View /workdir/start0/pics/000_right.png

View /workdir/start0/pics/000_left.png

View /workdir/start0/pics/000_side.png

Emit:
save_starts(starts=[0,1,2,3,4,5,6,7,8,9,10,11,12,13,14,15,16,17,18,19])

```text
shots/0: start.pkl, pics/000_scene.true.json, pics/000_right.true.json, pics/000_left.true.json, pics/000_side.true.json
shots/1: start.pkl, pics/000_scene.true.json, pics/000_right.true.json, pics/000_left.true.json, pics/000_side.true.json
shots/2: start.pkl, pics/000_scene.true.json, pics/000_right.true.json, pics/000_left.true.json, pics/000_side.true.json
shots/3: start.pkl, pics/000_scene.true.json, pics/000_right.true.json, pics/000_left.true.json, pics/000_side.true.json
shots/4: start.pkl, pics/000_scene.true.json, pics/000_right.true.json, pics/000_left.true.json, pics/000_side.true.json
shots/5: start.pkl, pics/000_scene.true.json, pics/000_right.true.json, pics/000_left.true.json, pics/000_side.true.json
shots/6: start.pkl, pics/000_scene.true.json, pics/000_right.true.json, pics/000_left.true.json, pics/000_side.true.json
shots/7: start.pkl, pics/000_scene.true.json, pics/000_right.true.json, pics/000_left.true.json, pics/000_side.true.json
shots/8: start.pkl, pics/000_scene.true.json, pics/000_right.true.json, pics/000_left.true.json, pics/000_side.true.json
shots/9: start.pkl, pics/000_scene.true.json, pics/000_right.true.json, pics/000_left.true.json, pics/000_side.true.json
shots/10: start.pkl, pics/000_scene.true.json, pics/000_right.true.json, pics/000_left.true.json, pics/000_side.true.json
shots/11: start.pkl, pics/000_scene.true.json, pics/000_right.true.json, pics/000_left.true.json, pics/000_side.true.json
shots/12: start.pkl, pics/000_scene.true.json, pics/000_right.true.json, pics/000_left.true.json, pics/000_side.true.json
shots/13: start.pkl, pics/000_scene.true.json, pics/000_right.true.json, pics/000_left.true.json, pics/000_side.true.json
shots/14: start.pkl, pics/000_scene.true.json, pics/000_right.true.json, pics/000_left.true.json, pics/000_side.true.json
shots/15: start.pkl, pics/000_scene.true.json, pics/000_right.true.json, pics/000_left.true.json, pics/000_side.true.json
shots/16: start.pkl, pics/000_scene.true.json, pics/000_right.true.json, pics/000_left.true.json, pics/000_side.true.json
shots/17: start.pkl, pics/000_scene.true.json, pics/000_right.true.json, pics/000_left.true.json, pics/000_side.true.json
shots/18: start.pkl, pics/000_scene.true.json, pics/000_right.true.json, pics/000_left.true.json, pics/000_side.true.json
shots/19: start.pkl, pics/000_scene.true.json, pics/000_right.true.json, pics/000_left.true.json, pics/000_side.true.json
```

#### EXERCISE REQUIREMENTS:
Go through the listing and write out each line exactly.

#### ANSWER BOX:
View /workdir/start0/pics/000_right.png

View /workdir/start0/pics/000_left.png

View /workdir/start0/pics/000_side.png

Emit:
save_starts(starts=[0,1,2,3,4,5,6,7,8,9,10,11,12,13,14,15,16,17,18,19])

```text
shots/0: start.pkl, pics/000_scene.true.json, pics/000_right.true.json, pics/000_left.true.json, pics/000_side.true.json
shots/1: start.pkl, pics/000_scene.true.json, pics/000_right.true.json, pics/000_left.true.json, pics/000_side.true.json
shots/2: start.pkl, pics/000_scene.true.json, pics/000_right.true.json, pics/000_left.true.json, pics/000_side.true.json
shots/3: start.pkl, pics/000_scene.true.json, pics/000_right.true.json, pics/000_left.true.json, pics/000_side.true.json
shots/4: start.pkl, pics/000_scene.true.json, pics/000_right.true.json, pics/000_left.true.json, pics/000_side.true.json
shots/5: start.pkl, pics/000_scene.true.json, pics/000_right.true.json, pics/000_left.true.json, pics/000_side.true.json
shots/6: start.pkl, pics/000_scene.true.json, pics/000_right.true.json, pics/000_left.true.json, pics/000_side.true.json
shots/7: start.pkl, pics/000_scene.true.json, pics/000_right.true.json, pics/000_left.true.json, pics/000_side.true.json
shots/8: start.pkl, pics/000_scene.true.json, pics/000_right.true.json, pics/000_left.true.json, pics/000_side.true.json
shots/9: start.pkl, pics/000_scene.true.json, pics/000_right.true.json, pics/000_left.true.json, pics/000_side.true.json
shots/10: start.pkl, pics/000_scene.true.json, pics/000_right.true.json, pics/000_left.true.json, pics/000_side.true.json
shots/11: start.pkl, pics/000_scene.true.json, pics/000_right.true.json, pics/000_left.true.json, pics/000_side.true.json
shots/12: start.pkl, pics/000_scene.true.json, pics/000_right.true.json, pics/000_left.true.json, pics/000_side.true.json
shots/13: start.pkl, pics/000_scene.true.json, pics/000_right.true.json, pics/000_left.true.json, pics/000_side.true.json
shots/14: start.pkl, pics/000_scene.true.json, pics/000_right.true.json, pics/000_left.true.json, pics/000_side.true.json
shots/15: start.pkl, pics/000_scene.true.json, pics/000_right.true.json, pics/000_left.true.json, pics/000_side.true.json
shots/16: start.pkl, pics/000_scene.true.json, pics/000_right.true.json, pics/000_left.true.json, pics/000_side.true.json
shots/17: start.pkl, pics/000_scene.true.json, pics/000_right.true.json, pics/000_left.true.json, pics/000_side.true.json
shots/18: start.pkl, pics/000_scene.true.json, pics/000_right.true.json, pics/000_left.true.json, pics/000_side.true.json
shots/19: start.pkl, pics/000_scene.true.json, pics/000_right.true.json, pics/000_left.true.json, pics/000_side.true.json
```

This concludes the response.